Money in a qualified or non qualified annuity can not normally be withdrawn before age 59 ½ without incurring a penalty. There are exceptions such as medical hardship but consult with a tax professional before withdrawing the money. The withdrawal is irrevocable and if it is not rolled over within 60 days, it is fully taxable. Direct transfers are allowed between retirement account trustees without any tax consequences. However, surrender charges could apply. Check the contract language for charges before doing a direct rollover.
Some financial planners suggest it is not wise to use an annuity to fund a retirement account because it is redundant. The earnings of the non qualified annuity are already tax deferred and so are the earnings of a retirement account such as an IRA. However, because the annuity usually offers a higher yield, no stock market risk, financial security and limited liquidity it makes sense to fund a retirement account with an annuity.

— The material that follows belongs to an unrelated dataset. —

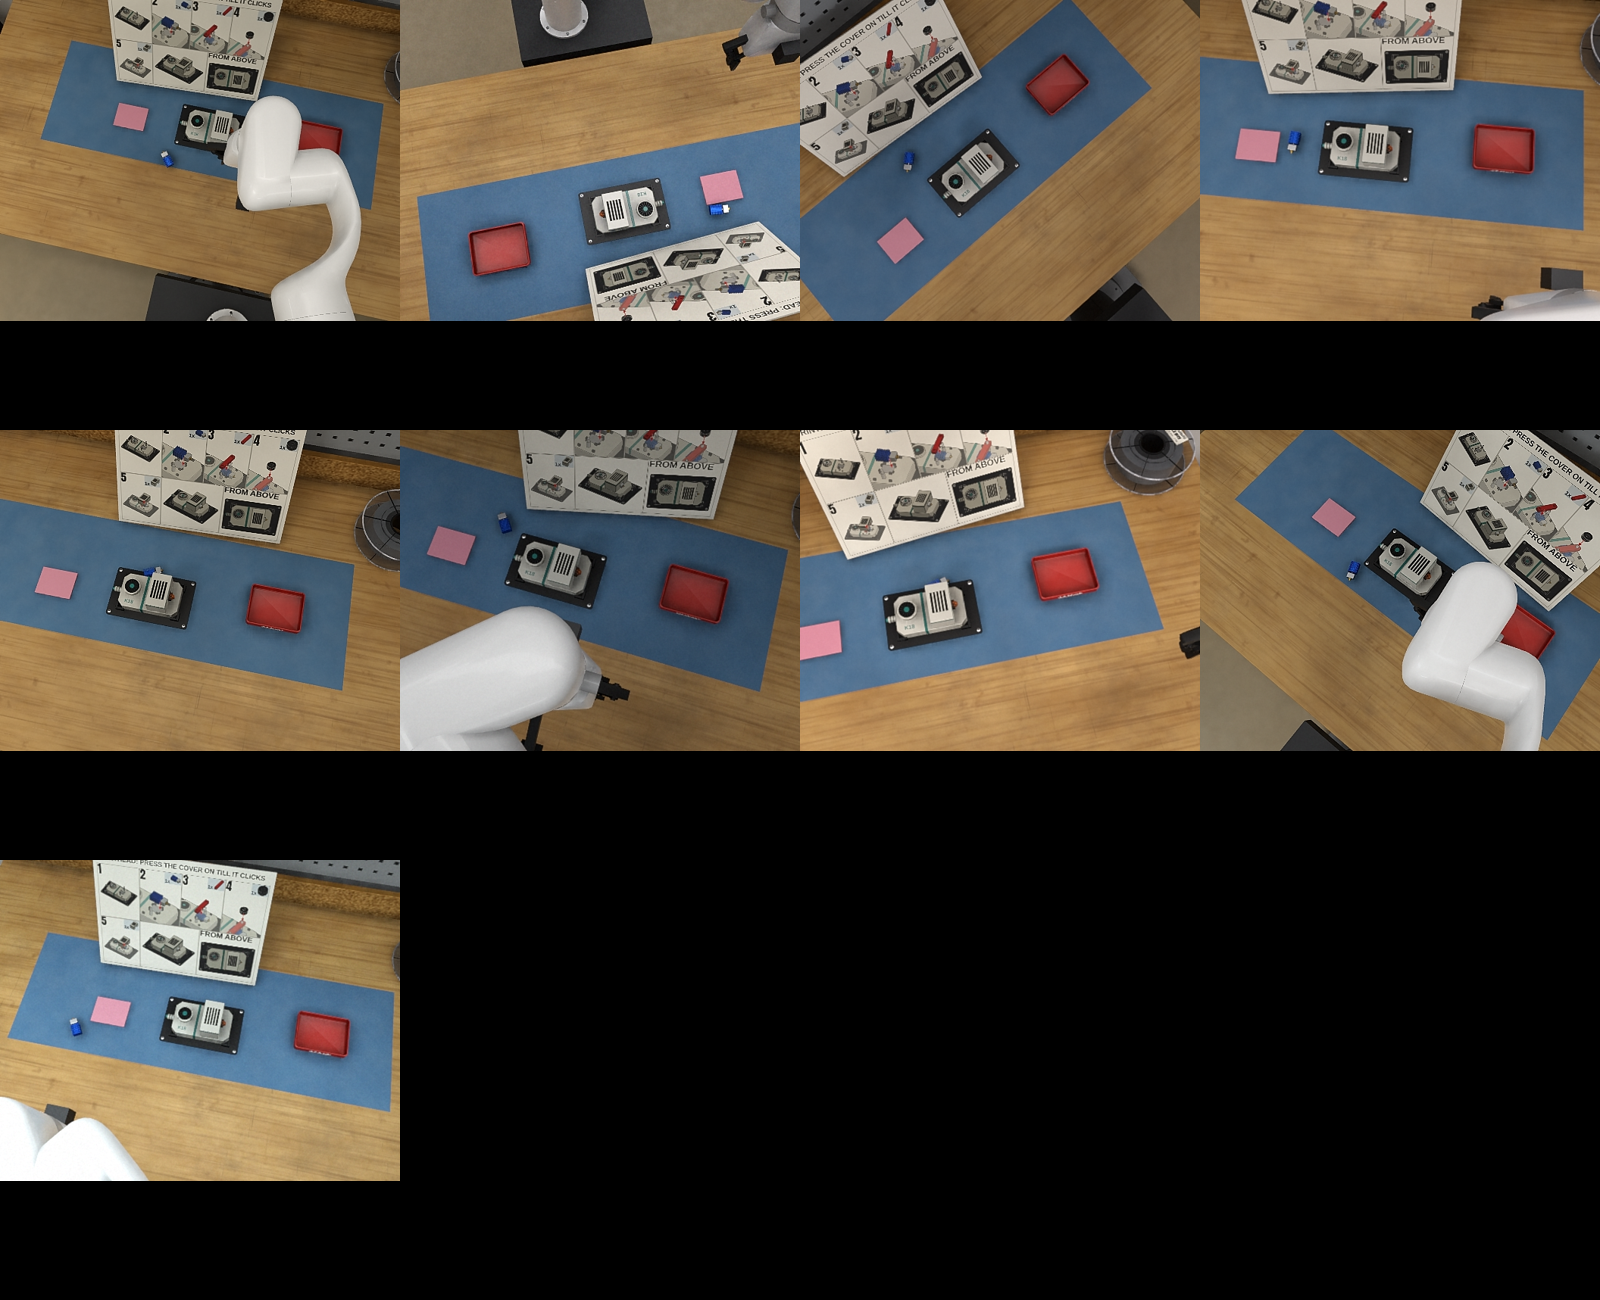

An employer who wishes to set up a retirement plan for employees must get the plan “tax qualified” by the IRS if he wishes for the contributions to the account to tax tax deductible. The IRS must approve a sample plan and a trustee must be established to handle the plan. The employer can be the trustee or he can choose a financial institution or a plan administrator to be the trustee. In all cases, the employer still has a fiduciary responsibility to the employees. A vesting schedule must also be set up with the plan. The vesting schedule shows the ownership rights the employees have to the plans assets depending on how long they have been employed. In most plans, the employer and the employee can make contributions to the employee’s accounts.
In summary, a qualified annuity or a non qualified annuity can be used to fund a retirement account. The difference in the account is the tax treatment of the contributions and the withdrawals. The annuity usually offers higher rates, lower risk and limited liquidity.